Isotope array experiments with activated sludge.
The suitability of the developed isotope array approach for analysis of complex microbial communities was tested by using two different nitrifying activated-sludge sources (Aalborg West and Oberding). Initially, however, the AOB community structure in both sludge sources was analyzed by quantitative FISH and the amoA approach in order to generate microarray-independent reference data for comparison.
In the Aalborg West sludge, 4.7% ± 0.5% (mean and standard deviation) of the bacterial population detectable with the EUB338 probe set (12) hybridized with probe Nso1225. All cells which showed a signal with this probe also bound probe 6a192 in the presence of the competitor probe c6a192. No hybridization signals were detectable with probes NEU (in the presence of unlabeled competitor probe Cte), Nsv443, and Ncmob, and only a few cells (<1%) hybridized with probe Nso190. This hybridization pattern indicates that members of the Nitrosomonas oligotropha lineage almost exclusively represented the AOB community in the Aalborg West activated sludge.
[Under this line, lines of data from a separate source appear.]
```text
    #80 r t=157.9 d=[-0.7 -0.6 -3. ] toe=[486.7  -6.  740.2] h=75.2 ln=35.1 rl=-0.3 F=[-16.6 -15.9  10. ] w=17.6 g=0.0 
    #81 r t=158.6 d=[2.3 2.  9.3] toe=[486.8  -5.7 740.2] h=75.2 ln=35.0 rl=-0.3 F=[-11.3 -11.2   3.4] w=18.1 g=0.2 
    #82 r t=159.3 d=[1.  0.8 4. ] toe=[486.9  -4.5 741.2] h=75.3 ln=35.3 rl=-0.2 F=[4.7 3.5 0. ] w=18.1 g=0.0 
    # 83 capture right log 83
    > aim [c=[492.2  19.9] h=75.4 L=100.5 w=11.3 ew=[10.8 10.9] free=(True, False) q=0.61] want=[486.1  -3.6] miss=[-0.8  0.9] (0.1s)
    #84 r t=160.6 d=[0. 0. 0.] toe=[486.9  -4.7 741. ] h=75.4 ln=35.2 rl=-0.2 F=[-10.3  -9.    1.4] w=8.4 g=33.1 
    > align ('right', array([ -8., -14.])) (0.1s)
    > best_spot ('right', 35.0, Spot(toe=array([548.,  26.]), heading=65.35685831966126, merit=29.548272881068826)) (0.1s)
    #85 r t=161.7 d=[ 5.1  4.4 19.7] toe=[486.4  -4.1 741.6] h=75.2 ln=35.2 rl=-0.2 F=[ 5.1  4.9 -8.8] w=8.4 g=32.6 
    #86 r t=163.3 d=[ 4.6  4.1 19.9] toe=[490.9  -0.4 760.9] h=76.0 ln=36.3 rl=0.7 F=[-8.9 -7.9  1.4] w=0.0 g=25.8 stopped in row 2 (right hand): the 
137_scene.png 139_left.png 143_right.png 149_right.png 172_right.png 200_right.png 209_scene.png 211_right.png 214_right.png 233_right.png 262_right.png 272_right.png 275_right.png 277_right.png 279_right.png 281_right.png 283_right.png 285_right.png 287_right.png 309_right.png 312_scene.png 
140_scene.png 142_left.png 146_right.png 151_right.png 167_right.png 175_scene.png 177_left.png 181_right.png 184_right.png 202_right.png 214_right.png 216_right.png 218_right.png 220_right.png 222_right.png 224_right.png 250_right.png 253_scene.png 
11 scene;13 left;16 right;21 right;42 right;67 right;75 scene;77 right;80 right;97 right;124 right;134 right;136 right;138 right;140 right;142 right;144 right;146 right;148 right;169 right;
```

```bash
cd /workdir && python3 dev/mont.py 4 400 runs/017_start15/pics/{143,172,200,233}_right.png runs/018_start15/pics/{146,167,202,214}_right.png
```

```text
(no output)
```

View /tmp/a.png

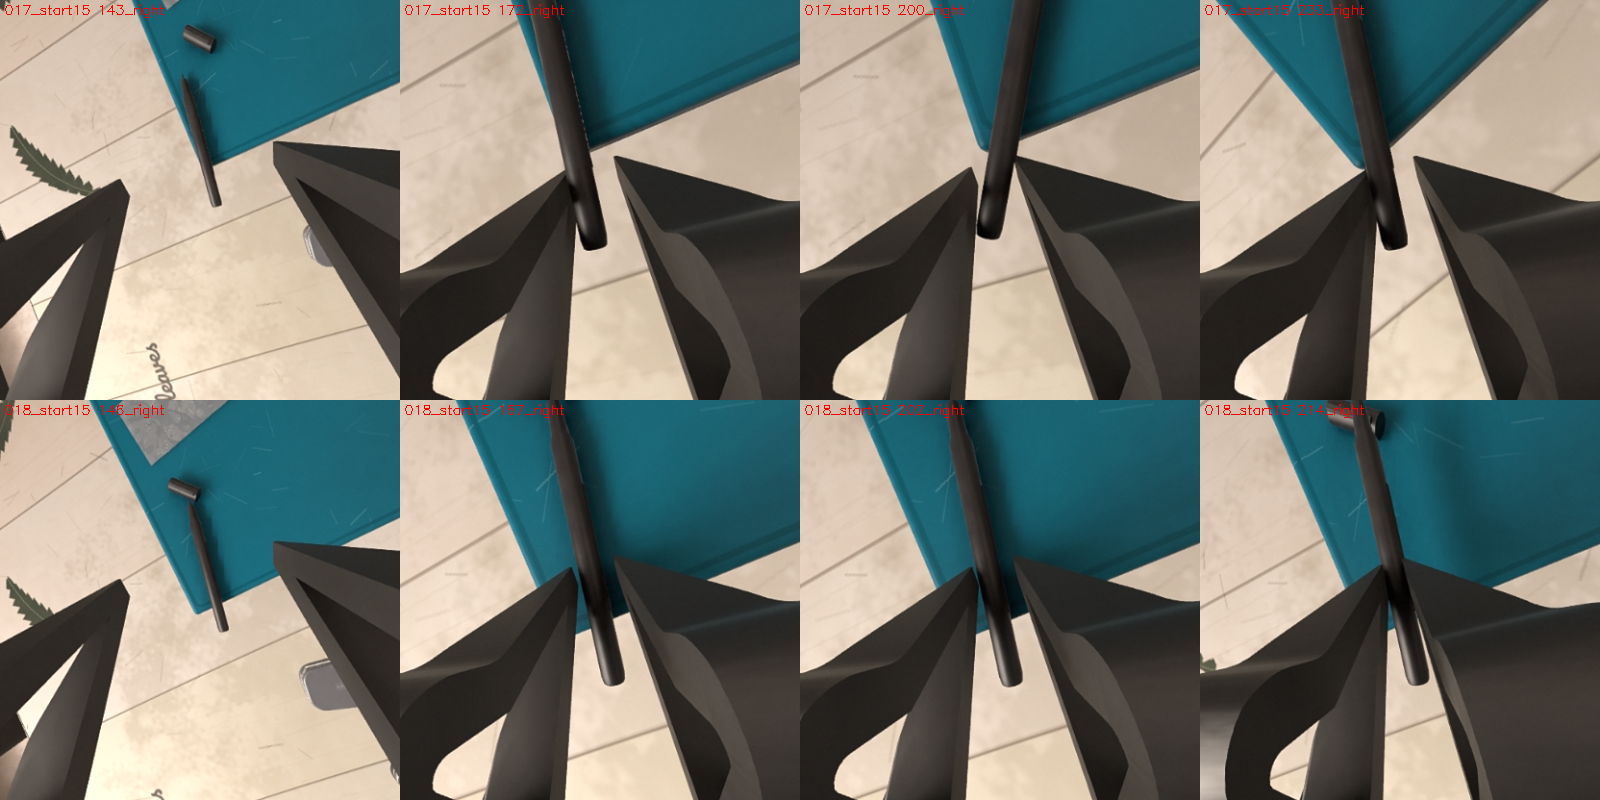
In the Oberding sludge, 9.3% ± 1.1% of the cells detectable with the bacterial probe mix hybridized with probe Nso1225. All cells hybridizing with this probe also bound probes Nso190 and NEU (in the presence of unlabeled competitor probe Cte). No hybridization signals could be detected after the application of probes Ncmob, Nsv443, and 6a192. This hybridization pattern suggests that in the Oberding activated sludge, members of the Nitrosomonas europaea and N. eutropha lineages were dominant. After the addition of allylthiourea to the activated-sludge samples from Aalborg West and Oberding, AOB remained detectable by FISH for the entire experimental period. Nonspecific binding of probes could be excluded for all samples by the application of probe NONEUB338 (complementary to probe EUB338) labeled with the respective fluorophores (data not shown).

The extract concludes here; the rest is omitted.